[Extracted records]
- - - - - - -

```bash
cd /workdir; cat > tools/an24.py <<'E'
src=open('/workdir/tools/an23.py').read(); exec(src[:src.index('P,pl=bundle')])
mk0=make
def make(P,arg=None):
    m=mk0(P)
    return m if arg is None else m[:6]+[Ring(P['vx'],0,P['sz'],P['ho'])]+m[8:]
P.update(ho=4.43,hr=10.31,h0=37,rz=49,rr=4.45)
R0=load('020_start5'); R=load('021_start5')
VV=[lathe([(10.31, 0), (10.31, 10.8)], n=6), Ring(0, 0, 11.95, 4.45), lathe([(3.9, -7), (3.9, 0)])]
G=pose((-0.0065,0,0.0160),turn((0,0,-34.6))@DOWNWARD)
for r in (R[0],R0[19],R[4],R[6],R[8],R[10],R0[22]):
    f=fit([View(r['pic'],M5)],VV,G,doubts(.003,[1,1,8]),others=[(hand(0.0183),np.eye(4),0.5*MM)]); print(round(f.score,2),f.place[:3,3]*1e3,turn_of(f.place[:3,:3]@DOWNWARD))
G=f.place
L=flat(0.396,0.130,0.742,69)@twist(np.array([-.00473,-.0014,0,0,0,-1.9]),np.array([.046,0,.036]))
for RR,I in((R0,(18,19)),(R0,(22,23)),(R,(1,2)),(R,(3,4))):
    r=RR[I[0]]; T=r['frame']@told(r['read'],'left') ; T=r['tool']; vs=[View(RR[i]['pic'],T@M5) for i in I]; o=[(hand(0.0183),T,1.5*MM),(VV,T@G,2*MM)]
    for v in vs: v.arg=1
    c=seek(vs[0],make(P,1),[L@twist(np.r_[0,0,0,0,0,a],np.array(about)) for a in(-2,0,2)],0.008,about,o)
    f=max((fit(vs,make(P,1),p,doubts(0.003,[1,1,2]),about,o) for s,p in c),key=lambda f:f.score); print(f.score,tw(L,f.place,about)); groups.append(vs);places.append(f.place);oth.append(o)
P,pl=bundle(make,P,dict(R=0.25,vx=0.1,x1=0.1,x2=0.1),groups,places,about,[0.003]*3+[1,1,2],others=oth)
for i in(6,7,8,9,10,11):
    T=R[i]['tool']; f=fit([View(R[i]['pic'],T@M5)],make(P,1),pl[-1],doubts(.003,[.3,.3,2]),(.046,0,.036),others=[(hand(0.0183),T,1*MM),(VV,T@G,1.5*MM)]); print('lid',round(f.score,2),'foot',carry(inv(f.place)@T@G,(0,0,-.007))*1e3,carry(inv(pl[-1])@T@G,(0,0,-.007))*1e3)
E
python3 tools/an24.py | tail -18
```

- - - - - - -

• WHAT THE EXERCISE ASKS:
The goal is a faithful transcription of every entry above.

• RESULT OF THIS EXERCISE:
```bash
cd /workdir; cat > tools/an24.py <<'E'
src=open('/workdir/tools/an23.py').read(); exec(src[:src.index('P,pl=bundle')])
mk0=make
def make(P,arg=None):
    m=mk0(P)
    return m if arg is None else m[:6]+[Ring(P['vx'],0,P['sz'],P['ho'])]+m[8:]
P.update(ho=4.43,hr=10.31,h0=37,rz=49,rr=4.45)
R0=load('020_start5'); R=load('021_start5')
VV=[lathe([(10.31, 0), (10.31, 10.8)], n=6), Ring(0, 0, 11.95, 4.45), lathe([(3.9, -7), (3.9, 0)])]
G=pose((-0.0065,0,0.0160),turn((0,0,-34.6))@DOWNWARD)
for r in (R[0],R0[19],R[4],R[6],R[8],R[10],R0[22]):
    f=fit([View(r['pic'],M5)],VV,G,doubts(.003,[1,1,8]),others=[(hand(0.0183),np.eye(4),0.5*MM)]); print(round(f.score,2),f.place[:3,3]*1e3,turn_of(f.place[:3,:3]@DOWNWARD))
G=f.place
L=flat(0.396,0.130,0.742,69)@twist(np.array([-.00473,-.0014,0,0,0,-1.9]),np.array([.046,0,.036]))
for RR,I in((R0,(18,19)),(R0,(22,23)),(R,(1,2)),(R,(3,4))):
    r=RR[I[0]]; T=r['frame']@told(r['read'],'left') ; T=r['tool']; vs=[View(RR[i]['pic'],T@M5) for i in I]; o=[(hand(0.0183),T,1.5*MM),(VV,T@G,2*MM)]
    for v in vs: v.arg=1
    c=seek(vs[0],make(P,1),[L@twist(np.r_[0,0,0,0,0,a],np.array(about)) for a in(-2,0,2)],0.008,about,o)
    f=max((fit(vs,make(P,1),p,doubts(0.003,[1,1,2]),about,o) for s,p in c),key=lambda f:f.score); print(f.score,tw(L,f.place,about)); groups.append(vs);places.append(f.place);oth.append(o)
P,pl=bundle(make,P,dict(R=0.25,vx=0.1,x1=0.1,x2=0.1),groups,places,about,[0.003]*3+[1,1,2],others=oth)
for i in(6,7,8,9,10,11):
    T=R[i]['tool']; f=fit([View(R[i]['pic'],T@M5)],make(P,1),pl[-1],doubts(.003,[.3,.3,2]),(.046,0,.036),others=[(hand(0.0183),T,1*MM),(VV,T@G,1.5*MM)]); print('lid',round(f.score,2),'foot',carry(inv(f.place)@T@G,(0,0,-.007))*1e3,carry(inv(pl[-1])@T@G,(0,0,-.007))*1e3)
E
python3 tools/an24.py | tail -18
```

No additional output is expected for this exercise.